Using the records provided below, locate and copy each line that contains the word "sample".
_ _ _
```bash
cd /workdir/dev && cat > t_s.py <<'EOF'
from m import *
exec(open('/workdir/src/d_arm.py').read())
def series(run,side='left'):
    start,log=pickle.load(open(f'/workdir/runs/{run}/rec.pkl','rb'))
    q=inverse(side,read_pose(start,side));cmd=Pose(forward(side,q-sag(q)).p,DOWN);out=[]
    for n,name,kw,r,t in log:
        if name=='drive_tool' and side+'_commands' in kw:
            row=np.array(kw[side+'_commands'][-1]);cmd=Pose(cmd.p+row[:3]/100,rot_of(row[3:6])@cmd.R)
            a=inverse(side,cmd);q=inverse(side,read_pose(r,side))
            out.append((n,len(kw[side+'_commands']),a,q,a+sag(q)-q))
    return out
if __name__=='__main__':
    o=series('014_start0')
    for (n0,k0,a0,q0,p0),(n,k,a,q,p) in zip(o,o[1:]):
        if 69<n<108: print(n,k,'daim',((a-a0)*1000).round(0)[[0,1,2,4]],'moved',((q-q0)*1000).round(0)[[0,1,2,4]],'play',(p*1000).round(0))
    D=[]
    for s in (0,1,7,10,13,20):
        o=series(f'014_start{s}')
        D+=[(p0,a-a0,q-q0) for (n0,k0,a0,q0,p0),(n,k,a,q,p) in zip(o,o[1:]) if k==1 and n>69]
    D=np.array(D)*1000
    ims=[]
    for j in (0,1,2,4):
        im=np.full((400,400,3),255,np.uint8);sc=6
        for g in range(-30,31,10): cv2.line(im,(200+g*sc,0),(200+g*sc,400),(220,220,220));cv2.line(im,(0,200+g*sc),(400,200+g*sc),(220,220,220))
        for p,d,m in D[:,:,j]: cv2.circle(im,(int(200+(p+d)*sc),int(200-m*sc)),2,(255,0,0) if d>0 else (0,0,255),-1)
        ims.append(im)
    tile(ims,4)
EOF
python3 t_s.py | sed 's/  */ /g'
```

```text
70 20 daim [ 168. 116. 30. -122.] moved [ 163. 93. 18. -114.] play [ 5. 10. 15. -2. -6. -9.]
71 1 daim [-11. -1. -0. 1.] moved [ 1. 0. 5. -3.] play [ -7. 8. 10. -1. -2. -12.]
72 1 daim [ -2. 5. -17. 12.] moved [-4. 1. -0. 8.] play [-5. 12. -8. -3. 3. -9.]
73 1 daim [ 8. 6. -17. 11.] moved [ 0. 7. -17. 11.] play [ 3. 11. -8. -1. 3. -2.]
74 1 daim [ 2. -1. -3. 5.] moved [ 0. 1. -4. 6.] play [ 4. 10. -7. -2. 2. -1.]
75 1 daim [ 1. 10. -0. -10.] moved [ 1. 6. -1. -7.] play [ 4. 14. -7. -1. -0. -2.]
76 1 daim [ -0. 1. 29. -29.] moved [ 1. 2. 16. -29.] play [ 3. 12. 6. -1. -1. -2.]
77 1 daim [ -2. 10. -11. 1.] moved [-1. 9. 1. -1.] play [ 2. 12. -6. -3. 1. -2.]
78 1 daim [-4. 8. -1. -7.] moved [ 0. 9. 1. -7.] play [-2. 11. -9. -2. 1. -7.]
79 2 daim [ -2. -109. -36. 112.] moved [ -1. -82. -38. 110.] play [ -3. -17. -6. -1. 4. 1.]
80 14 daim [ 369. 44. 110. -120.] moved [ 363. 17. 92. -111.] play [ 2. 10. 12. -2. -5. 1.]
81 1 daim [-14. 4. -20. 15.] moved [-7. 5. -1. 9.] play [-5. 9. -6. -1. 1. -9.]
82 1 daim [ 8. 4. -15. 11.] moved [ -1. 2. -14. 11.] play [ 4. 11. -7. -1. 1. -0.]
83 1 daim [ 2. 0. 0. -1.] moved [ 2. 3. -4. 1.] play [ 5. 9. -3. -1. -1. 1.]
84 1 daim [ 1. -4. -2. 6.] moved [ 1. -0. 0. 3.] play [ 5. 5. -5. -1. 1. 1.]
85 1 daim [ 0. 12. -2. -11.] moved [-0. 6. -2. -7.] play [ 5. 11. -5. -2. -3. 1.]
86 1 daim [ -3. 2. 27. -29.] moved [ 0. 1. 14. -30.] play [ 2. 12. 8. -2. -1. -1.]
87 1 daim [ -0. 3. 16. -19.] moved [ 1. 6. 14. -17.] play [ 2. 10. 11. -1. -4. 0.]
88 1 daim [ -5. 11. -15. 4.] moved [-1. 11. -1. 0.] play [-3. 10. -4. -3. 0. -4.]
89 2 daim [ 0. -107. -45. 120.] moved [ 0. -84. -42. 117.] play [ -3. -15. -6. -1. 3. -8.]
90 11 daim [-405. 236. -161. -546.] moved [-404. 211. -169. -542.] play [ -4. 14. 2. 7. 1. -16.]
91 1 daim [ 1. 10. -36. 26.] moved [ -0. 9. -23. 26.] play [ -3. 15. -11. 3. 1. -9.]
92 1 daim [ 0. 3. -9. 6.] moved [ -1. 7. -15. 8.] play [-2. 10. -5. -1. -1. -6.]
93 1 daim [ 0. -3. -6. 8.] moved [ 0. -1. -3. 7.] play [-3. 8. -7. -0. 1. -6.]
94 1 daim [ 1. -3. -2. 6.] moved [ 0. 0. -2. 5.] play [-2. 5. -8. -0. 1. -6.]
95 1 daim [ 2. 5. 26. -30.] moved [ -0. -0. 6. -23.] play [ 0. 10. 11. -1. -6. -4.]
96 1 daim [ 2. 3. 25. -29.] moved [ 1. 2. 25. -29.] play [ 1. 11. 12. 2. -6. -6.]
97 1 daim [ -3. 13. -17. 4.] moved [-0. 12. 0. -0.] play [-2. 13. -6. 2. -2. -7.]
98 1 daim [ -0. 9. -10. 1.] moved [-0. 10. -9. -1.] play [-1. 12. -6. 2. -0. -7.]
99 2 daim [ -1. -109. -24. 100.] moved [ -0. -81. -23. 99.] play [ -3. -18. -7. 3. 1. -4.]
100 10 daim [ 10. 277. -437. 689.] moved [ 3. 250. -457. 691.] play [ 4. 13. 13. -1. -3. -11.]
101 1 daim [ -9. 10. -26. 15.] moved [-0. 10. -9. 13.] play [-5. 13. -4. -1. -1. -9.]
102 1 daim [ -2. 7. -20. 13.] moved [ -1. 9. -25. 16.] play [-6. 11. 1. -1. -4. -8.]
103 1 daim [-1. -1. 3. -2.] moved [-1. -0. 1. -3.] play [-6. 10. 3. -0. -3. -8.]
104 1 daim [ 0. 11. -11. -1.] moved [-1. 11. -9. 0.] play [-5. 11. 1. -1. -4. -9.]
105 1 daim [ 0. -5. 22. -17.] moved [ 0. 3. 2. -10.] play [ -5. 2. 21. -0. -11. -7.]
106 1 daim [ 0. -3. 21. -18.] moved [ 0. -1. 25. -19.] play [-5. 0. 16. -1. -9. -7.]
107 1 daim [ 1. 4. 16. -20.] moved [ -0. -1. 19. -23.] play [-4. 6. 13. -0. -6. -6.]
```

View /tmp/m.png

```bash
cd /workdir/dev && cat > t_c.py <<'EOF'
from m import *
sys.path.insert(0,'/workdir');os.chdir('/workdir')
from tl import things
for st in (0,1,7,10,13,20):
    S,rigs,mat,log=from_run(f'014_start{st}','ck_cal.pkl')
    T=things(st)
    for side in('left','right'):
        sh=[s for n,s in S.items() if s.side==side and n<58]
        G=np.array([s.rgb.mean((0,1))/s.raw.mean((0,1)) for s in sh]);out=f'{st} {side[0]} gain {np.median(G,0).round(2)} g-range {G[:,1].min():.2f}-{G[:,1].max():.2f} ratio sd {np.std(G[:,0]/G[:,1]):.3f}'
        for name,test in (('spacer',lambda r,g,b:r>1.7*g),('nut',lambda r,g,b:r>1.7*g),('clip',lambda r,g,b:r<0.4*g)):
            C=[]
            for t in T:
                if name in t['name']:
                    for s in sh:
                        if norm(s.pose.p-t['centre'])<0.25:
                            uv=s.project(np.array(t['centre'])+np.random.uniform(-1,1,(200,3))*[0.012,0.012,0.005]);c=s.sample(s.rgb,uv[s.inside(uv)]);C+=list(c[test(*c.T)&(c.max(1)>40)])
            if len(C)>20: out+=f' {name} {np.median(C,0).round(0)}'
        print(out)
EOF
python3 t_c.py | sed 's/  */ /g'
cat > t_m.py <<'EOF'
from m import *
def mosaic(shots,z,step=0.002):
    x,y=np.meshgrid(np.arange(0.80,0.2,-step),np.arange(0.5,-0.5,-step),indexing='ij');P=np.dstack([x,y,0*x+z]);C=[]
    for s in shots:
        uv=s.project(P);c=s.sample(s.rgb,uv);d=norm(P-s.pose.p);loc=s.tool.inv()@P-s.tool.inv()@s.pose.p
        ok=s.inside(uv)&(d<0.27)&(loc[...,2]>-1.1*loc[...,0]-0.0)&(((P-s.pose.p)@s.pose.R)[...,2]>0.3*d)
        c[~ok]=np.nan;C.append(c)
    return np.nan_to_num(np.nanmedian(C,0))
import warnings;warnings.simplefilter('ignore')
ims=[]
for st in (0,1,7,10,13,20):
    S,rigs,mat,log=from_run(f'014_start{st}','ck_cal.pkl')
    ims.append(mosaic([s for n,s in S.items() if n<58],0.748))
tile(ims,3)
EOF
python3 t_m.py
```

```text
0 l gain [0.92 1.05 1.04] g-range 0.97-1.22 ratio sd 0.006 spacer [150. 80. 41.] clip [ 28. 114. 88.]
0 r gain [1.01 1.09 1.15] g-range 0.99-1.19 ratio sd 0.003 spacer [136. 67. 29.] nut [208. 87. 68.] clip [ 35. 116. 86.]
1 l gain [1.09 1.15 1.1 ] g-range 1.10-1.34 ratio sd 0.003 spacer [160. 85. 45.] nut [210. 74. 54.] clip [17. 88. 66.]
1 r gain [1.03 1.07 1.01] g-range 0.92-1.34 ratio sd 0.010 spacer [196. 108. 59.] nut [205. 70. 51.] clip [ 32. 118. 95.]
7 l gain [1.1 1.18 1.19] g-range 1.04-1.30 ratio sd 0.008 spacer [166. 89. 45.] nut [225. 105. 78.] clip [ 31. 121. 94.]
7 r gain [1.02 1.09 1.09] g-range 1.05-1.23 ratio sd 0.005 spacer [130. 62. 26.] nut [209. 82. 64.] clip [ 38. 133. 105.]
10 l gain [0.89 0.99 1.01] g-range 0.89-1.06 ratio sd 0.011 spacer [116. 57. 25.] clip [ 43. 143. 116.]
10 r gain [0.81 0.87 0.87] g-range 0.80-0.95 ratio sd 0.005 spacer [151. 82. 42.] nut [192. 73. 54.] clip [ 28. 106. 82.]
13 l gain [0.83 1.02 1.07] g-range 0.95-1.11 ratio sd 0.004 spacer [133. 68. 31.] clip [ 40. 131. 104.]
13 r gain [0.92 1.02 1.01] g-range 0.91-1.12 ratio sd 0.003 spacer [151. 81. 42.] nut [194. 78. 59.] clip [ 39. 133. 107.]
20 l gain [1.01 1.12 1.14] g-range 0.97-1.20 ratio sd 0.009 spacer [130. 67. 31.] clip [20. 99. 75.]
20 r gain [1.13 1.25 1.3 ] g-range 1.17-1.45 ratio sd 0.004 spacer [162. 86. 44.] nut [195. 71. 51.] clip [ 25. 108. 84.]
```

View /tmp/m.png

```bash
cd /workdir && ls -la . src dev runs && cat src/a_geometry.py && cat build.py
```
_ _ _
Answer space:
                            uv=s.project(np.array(t['centre'])+np.random.uniform(-1,1,(200,3))*[0.012,0.012,0.005]);c=s.sample(s.rgb,uv[s.inside(uv)]);C+=list(c[test(*c.T)&(c.max(1)>40)])
        uv=s.project(P);c=s.sample(s.rgb,uv);d=norm(P-s.pose.p);loc=s.tool.inv()@P-s.tool.inv()@s.pose.p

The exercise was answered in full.